M a alla fine che cosa è un umano? Che cosa lo rende propriamente tale? Che cosa significa essere degli esseri umani? Se occorresse ricavare una sola lezione, sarebbe questa: tra essere qualcosa e significare qualcosa c’è una bella differenza. Che cosa significa essere umani? C’è un solo modo per stabilirlo: intersoggettivamente, come accade per il significato delle parole e per il senso della vita. Tornerò a domandarmi che cosa significa essere degli esseri umani e, in prospettiva, quale sia “il senso della vita”, provando a suggerire alcuni elementi di risposta in vista di futuri negoziati, appunto, intersoggettivi. Per ora mi accontento di riepilogare in che cosa consiste l’umanità dell’uomo: è l’esperienza di un animale dotato di facoltà come l’immaginazione, il linguaggio, la coscienza, la capacità scientifica, il senso morale e un certo margine di libertà – caratteri che distinguono la nostra specie da tutte le altre.
Due cose, però vanno assolutamente chiarite. Riconoscere che l’essere umano è una specie “unica” o “eccezionale” non vuol dire che lo saremmo da ogni punto di vista né, tantomeno, che gli esseri umani sarebbero moralmente superiori alle altre creature viventi. Significa solo che gli esseri umani posseggono al di là di ogni ragionevole dubbio, almeno in forma potenziale, certe capacità cognitive e certe abilità che non si riscontrano altrove nel regno animale. Forse (anzi è probabile) alcune specie se la possono vedere con l’uomo in termini di intelligenza bruta, ma l’intelligenza non è una delle facoltà esclusive che definiscono l’uomo. Anche gli “scemi”, se posso esprimermi così, sono a tutti gli effetti degli esseri umani umani: anche loro partecipano della coscienza, del linguaggio, dell’immaginazione (senza dimenticare che gli intelligenti, a volte, sono moralmente “ottusi”).
In secondo luogo, essere degli esseri umani non significa sempre, purtroppo, partecipare dell’“umanità”. Altrimenti saremo tutti buoni, generosi, tolleranti e pacifici, e il mondo sarebbe un posto meno atroce.
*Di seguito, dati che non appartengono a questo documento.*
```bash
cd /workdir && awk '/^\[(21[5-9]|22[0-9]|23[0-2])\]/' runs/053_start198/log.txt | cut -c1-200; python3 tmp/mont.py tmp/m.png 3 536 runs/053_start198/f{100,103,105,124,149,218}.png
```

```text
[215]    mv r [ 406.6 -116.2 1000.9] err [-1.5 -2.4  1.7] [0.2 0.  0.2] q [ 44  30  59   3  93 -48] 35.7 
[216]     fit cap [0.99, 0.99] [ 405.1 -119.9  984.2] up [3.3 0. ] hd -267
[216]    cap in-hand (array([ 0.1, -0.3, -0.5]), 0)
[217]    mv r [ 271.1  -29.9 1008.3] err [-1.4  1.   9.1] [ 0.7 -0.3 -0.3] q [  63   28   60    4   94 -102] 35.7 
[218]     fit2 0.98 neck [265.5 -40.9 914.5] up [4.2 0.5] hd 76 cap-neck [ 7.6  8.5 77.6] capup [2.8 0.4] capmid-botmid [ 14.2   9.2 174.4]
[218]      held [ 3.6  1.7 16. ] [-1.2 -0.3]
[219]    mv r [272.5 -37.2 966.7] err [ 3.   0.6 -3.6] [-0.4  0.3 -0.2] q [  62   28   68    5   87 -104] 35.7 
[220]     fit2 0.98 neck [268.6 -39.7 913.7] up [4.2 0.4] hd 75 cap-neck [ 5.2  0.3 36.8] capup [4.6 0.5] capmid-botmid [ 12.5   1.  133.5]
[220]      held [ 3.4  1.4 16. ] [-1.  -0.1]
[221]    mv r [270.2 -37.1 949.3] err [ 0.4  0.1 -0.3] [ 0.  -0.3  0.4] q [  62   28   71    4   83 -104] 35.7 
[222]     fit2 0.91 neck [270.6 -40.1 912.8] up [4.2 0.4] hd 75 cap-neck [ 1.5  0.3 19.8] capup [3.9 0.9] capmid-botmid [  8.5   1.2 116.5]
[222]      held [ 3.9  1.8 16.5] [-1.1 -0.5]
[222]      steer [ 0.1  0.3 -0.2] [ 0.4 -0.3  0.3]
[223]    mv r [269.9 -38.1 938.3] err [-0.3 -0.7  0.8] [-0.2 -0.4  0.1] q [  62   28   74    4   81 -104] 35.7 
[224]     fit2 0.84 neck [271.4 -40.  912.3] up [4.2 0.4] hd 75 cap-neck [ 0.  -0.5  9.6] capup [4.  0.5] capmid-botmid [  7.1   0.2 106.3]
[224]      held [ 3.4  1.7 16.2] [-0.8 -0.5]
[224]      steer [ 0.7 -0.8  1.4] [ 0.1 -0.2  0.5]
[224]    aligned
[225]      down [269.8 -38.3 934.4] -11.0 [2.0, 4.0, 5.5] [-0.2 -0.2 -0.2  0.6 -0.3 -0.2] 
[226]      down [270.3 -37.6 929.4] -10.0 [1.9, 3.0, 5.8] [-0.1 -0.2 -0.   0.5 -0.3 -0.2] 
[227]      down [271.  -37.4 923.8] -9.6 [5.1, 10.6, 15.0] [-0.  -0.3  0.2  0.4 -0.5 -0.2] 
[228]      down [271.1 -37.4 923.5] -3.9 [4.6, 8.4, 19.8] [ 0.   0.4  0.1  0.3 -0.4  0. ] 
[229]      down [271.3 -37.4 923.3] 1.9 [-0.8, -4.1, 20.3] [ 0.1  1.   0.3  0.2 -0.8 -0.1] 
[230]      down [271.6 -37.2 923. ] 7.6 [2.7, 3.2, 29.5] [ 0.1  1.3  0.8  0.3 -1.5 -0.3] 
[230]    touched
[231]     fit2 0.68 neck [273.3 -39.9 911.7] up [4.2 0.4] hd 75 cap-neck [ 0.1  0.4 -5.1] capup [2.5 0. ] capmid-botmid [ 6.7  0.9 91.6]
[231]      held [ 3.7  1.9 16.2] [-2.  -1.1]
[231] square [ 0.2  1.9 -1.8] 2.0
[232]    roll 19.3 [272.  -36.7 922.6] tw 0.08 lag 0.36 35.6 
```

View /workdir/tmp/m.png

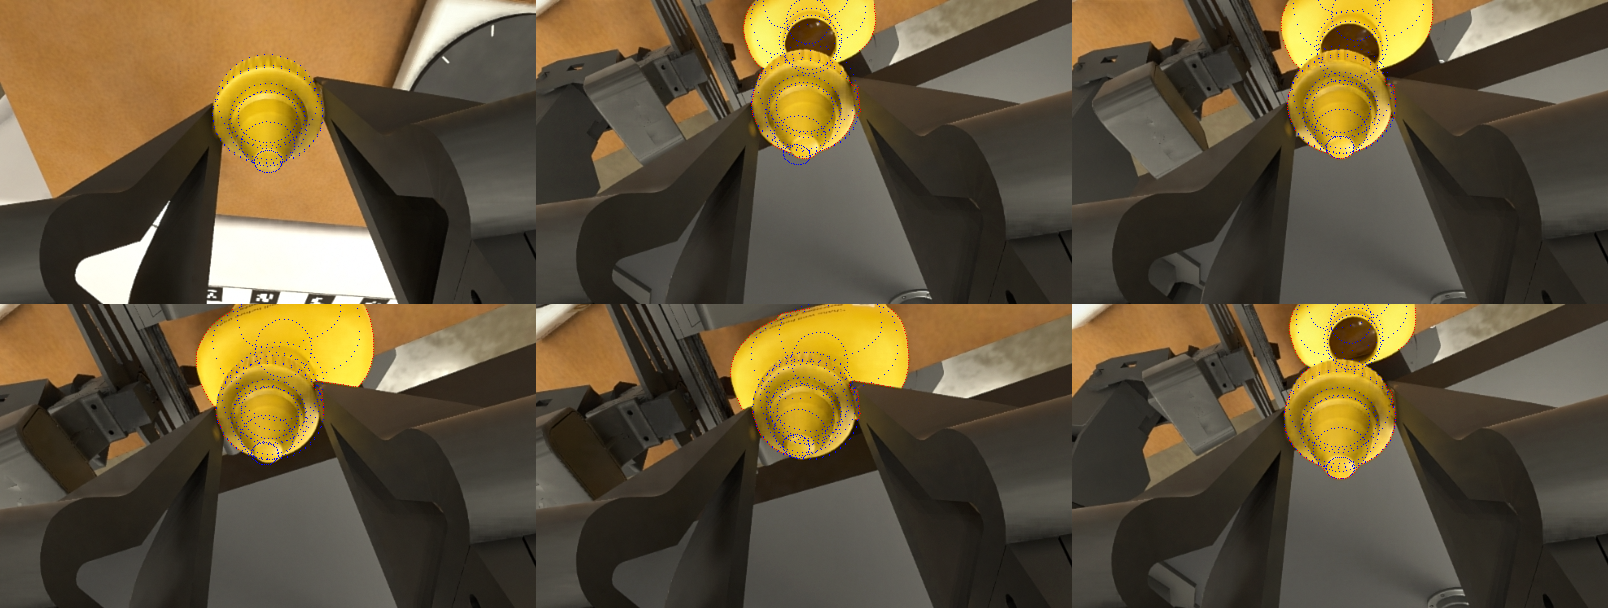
In altre parole, ci è dato scegliere, almeno in linea di principio, se essere o diventare “più umani” o “meno umani”. Uso il termine “umano” in modo puramente descrittivo e scientifico, senza connotazioni etiche, normative o ideologiche.
Essere degli esseri umani non significa sempre, purtroppo, partecipare dell’‘umanità’.
Genetica a parte, e al di là delle leggi fisiche che governano il micro e il macrocosmo, come descrivere o caratterizzare il fatto dell’umanità? La prima conclusione, la più importante, è che l’attributo di umanità (in questa accezione estesa) non è una proprietà innata. Se la storia che abbiamo raccontato è corretta, almeno nelle grandi linee, Homo sapiens sapiens è diventato l’essere che siamo solo grazie a una scoperta sfociata in un’innovazione e in un’invenzione, non sulla scia di mutazioni casuali e determinismi genetici. Questo presuppone nei nostri predecessori la capacità cognitiva di innovare, come dimostrano i primi rudimentali utensili. Più esattamente, la capacità di elaborare categorie sotto forma di rappresentazioni mentali fondate sulla rassomiglianza. Ma è a dir poco improbabile che l’innovazione decisiva, la stessa rappresentazione simbolica arbitraria, in virtù della quale una cosa qualunque può “stare per” qualunque altra cosa, sia dipesa da specifici fattori genetici, come ben poco di genetico ha il fatto che abbiamo imparato a controllare il fuoco e a consumare cibi cotti piuttosto che crudi. Anzi, a rischio di espormi vorrei osservare che le teorie puramente genetiche (o puramente evoluzionistiche) sminuiscono impunemente l’importanza delle innovazioni, della creatività e della tecnologia nello sviluppo dell’essere umano e nel suo comportamento.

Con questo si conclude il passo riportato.